Michael Jeffrey Jordan, introducing himself formally in a Charlotte court on Friday, admitted that his competitive side and status as a newcomer motivated his effort with 23XI Racing to confront Nascar over alleged violations of antitrust rules.
The owner disclosed financial and corporate details of his racing venture, saying he invested $40 million of his own funds into the Nascar Cup series team co-founded with business partner Curtis Polk and longtime driver Denny Hamlin.
“It fell to someone to act,” Jordan stated in the Charlotte courtroom. “As a newcomer, I had no fear. I felt I could challenge Nascar as a whole. From my perspective, the sport it needed to be looked at through a new lens.”
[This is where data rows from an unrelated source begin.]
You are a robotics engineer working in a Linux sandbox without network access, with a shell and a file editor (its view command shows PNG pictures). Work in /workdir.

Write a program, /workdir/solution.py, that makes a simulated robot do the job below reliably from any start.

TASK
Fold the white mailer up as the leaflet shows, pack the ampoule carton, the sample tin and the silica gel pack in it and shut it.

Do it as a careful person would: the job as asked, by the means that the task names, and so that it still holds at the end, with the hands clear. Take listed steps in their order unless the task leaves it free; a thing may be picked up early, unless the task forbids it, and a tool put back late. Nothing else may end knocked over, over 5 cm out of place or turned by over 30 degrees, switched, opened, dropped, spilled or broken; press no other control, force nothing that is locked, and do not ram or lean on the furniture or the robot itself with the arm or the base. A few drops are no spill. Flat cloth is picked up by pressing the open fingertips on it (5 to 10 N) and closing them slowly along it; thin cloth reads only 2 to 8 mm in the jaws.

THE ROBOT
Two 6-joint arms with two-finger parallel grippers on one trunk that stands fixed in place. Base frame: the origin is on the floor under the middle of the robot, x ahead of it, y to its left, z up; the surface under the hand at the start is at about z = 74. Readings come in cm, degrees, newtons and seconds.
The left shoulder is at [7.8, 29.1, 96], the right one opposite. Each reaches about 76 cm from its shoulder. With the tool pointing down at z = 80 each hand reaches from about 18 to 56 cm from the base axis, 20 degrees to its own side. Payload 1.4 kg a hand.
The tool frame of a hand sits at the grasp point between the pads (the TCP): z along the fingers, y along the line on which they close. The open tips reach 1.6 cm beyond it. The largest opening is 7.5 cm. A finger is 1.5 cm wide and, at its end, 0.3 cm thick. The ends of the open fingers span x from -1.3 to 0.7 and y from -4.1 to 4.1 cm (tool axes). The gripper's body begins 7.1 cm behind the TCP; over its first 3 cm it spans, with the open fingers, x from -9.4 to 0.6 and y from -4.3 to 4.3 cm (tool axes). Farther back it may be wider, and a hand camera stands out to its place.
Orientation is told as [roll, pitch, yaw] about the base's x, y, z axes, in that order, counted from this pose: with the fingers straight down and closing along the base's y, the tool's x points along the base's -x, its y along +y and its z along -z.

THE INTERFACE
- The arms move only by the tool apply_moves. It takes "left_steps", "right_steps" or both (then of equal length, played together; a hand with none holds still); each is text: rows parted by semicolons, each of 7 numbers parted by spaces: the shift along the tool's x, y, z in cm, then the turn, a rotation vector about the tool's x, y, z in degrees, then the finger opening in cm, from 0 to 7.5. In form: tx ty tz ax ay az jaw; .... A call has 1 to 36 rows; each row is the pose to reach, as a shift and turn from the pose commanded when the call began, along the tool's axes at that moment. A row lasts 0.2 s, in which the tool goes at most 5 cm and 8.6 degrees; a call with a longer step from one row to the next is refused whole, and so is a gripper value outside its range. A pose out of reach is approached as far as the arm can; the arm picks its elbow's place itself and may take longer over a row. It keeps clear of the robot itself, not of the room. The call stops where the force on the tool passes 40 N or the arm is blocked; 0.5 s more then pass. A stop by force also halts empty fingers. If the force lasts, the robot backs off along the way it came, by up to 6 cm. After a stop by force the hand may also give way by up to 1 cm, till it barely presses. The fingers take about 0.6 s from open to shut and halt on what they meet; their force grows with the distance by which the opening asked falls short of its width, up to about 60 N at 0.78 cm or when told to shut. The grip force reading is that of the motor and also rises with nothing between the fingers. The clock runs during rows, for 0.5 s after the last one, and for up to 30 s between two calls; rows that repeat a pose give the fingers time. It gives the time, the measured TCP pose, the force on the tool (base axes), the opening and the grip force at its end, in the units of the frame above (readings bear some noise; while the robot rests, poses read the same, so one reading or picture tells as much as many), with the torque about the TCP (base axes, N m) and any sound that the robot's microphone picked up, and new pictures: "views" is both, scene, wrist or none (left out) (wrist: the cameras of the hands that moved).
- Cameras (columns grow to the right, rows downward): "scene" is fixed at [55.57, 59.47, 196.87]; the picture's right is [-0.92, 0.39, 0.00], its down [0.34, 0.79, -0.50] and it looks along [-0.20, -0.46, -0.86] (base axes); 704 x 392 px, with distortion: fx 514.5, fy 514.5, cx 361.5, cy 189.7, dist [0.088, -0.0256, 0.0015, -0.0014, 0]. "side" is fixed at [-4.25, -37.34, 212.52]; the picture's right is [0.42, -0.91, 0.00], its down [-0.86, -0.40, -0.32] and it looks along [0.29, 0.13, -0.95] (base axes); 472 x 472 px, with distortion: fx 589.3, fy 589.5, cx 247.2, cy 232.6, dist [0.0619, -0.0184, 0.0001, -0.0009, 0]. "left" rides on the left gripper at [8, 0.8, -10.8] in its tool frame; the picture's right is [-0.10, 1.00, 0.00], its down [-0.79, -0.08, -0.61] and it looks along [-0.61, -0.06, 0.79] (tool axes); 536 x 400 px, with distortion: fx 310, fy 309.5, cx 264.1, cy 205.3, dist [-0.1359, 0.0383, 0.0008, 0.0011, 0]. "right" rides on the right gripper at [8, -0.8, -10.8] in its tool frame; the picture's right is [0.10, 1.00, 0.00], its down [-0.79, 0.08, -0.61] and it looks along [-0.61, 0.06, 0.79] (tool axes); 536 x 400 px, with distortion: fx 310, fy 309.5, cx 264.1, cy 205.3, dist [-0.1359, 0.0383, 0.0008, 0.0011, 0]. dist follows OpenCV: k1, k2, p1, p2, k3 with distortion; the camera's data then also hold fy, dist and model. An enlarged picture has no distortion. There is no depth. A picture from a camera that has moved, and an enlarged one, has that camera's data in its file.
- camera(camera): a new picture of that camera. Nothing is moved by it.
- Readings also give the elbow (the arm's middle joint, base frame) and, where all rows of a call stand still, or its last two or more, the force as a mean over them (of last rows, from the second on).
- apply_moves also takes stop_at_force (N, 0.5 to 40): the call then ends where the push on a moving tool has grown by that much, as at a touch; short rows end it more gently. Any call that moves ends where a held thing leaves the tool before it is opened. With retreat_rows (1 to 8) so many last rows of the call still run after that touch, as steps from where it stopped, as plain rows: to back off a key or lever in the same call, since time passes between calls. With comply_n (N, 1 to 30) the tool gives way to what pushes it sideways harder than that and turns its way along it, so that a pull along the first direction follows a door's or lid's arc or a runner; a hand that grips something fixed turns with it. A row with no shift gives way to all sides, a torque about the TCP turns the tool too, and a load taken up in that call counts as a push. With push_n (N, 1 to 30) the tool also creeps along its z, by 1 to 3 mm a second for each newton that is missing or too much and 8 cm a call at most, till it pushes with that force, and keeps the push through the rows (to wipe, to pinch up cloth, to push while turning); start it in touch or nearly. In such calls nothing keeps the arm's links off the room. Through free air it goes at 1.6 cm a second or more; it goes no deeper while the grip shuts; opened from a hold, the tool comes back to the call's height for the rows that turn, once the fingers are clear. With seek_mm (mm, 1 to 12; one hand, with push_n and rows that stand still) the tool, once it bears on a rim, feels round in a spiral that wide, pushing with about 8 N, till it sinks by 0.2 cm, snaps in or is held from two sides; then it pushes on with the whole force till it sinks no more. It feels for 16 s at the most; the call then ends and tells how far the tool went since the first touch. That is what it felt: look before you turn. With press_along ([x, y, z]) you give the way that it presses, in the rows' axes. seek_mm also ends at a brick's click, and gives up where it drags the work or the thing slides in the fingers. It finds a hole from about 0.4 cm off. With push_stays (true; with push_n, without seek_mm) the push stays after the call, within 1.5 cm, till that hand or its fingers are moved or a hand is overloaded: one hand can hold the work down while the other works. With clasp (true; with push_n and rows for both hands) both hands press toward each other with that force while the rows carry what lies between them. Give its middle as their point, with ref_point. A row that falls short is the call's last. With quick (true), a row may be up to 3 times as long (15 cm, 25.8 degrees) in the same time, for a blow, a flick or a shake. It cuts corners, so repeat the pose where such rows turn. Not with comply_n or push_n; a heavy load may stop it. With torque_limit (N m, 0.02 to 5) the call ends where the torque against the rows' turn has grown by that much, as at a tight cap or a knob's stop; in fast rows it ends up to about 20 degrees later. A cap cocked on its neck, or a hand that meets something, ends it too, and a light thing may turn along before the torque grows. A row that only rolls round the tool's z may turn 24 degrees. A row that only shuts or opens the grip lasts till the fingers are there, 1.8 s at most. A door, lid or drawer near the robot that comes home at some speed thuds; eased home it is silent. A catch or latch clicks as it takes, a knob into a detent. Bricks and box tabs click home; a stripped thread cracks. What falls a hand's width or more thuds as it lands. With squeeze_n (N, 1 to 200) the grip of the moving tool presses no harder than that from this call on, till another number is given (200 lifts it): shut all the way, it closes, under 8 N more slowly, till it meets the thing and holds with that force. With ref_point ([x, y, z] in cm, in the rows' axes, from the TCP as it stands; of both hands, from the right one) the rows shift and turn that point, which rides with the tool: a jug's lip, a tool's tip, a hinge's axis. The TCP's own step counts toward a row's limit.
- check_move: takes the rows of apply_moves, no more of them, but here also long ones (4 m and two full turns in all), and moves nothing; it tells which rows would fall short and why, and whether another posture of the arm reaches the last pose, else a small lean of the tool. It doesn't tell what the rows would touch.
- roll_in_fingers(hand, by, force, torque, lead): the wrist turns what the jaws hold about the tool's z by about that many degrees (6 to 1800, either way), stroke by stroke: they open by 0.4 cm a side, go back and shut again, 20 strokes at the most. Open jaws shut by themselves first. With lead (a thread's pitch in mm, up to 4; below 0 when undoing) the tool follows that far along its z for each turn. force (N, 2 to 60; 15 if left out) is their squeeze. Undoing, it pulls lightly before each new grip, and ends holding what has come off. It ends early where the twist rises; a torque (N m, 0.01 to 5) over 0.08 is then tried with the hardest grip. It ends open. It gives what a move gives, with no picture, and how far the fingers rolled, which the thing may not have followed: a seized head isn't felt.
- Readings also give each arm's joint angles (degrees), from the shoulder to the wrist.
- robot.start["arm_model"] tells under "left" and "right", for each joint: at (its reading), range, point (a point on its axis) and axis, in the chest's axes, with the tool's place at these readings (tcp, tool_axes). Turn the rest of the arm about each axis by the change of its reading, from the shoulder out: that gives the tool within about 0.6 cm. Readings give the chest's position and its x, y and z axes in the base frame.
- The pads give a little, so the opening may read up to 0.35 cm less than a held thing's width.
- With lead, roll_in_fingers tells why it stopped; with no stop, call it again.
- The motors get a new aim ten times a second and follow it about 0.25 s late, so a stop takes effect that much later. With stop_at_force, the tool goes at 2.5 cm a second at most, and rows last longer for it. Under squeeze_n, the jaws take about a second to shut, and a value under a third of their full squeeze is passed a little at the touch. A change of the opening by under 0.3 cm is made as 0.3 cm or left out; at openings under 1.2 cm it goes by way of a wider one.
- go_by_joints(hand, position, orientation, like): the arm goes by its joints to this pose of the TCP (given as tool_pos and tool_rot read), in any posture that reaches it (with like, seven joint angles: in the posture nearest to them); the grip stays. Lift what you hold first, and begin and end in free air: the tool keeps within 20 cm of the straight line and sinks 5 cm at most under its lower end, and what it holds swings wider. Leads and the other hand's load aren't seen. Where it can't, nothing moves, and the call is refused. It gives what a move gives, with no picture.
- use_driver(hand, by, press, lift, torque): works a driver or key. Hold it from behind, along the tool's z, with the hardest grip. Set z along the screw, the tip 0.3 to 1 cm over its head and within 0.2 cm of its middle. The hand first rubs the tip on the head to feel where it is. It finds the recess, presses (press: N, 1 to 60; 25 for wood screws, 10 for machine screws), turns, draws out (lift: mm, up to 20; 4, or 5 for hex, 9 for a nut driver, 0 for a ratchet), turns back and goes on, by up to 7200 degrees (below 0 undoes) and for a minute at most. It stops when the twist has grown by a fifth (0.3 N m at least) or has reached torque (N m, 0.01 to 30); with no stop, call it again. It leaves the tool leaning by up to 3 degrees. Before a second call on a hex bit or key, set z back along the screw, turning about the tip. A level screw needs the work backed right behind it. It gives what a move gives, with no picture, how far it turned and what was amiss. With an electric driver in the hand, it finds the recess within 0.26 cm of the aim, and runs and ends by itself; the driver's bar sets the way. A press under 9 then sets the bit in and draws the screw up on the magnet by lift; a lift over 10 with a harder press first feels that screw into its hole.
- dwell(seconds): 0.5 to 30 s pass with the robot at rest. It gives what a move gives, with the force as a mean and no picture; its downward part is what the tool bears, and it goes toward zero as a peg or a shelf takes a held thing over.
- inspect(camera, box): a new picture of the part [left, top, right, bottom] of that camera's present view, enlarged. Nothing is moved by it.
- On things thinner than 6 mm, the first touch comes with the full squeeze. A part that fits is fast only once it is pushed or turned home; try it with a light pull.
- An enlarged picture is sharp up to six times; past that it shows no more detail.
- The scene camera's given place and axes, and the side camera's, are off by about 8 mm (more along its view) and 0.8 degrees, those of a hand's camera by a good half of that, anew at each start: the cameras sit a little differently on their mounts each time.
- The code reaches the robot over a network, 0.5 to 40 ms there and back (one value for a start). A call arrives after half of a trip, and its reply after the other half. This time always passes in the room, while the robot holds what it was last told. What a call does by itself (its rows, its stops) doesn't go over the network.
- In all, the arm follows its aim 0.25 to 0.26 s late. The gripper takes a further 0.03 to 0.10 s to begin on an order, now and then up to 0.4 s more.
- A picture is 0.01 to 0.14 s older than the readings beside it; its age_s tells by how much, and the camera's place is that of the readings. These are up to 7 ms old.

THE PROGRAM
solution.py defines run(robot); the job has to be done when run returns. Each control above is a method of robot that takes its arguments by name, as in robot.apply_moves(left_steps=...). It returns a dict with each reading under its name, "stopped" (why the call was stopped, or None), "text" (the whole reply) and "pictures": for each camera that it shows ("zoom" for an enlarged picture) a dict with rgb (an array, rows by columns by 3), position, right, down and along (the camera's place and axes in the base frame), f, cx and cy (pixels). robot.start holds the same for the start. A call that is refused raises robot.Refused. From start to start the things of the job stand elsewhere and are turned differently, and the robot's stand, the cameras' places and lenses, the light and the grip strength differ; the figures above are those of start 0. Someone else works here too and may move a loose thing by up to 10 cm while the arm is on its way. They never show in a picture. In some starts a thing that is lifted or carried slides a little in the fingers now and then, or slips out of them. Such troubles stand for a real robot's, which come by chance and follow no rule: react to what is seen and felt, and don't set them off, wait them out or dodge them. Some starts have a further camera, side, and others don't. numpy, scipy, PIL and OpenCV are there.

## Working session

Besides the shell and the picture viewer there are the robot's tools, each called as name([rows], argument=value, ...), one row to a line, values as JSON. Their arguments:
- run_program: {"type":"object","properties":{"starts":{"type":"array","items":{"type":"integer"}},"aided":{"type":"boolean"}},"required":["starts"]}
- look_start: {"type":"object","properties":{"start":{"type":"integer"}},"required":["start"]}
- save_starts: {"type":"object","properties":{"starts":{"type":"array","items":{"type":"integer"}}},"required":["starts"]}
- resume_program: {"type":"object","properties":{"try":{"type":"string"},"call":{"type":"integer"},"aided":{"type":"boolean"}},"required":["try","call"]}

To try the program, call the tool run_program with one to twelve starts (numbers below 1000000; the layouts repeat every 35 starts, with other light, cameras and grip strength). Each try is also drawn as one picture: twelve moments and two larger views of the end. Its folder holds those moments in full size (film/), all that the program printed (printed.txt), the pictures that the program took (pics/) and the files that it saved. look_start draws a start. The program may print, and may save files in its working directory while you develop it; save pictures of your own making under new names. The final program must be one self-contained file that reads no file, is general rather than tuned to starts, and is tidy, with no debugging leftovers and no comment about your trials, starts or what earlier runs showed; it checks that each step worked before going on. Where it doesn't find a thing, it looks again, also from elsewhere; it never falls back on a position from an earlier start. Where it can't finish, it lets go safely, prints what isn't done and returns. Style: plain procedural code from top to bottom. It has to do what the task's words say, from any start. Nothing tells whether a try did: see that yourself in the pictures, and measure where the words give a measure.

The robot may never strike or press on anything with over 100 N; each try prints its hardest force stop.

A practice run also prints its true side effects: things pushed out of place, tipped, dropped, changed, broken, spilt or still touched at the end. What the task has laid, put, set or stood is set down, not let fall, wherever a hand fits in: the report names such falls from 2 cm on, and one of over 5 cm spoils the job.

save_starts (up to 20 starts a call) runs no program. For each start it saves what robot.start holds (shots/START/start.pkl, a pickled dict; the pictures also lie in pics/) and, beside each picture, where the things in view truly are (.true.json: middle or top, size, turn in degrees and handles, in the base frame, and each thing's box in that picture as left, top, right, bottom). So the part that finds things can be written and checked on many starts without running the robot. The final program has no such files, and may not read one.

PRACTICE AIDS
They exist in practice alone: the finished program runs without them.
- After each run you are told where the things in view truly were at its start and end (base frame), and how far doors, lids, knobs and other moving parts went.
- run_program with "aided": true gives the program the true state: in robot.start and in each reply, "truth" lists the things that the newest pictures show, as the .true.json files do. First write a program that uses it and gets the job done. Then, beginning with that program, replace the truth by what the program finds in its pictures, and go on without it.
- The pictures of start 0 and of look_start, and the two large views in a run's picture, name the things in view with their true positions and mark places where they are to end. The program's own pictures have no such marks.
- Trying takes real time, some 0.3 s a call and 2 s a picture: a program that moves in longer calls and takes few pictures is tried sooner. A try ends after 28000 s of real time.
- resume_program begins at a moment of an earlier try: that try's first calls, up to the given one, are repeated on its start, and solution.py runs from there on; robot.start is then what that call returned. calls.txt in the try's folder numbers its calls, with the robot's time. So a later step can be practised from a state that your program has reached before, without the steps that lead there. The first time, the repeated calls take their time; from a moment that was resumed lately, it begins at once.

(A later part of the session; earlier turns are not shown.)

The heart of the case involves the expiration of a 2016 agreement where Nascar provided each team a franchise. This system mirrors other professional sports with independent franchises, such as the Charlotte Hornets or the NFL’s Panthers. This deal was set to expire in 2024 when Nascar insisted on teams renew their charters.
Jordan testified for an hour and left the court to a media frenzy, with fans and media clamoring for a glimpse or a photo of the sports legend.
23XI Racing is leading the full-court press along with another racing team for Nascar to overhaul a business model Jordan contended is breaking the law to maintain excessive control.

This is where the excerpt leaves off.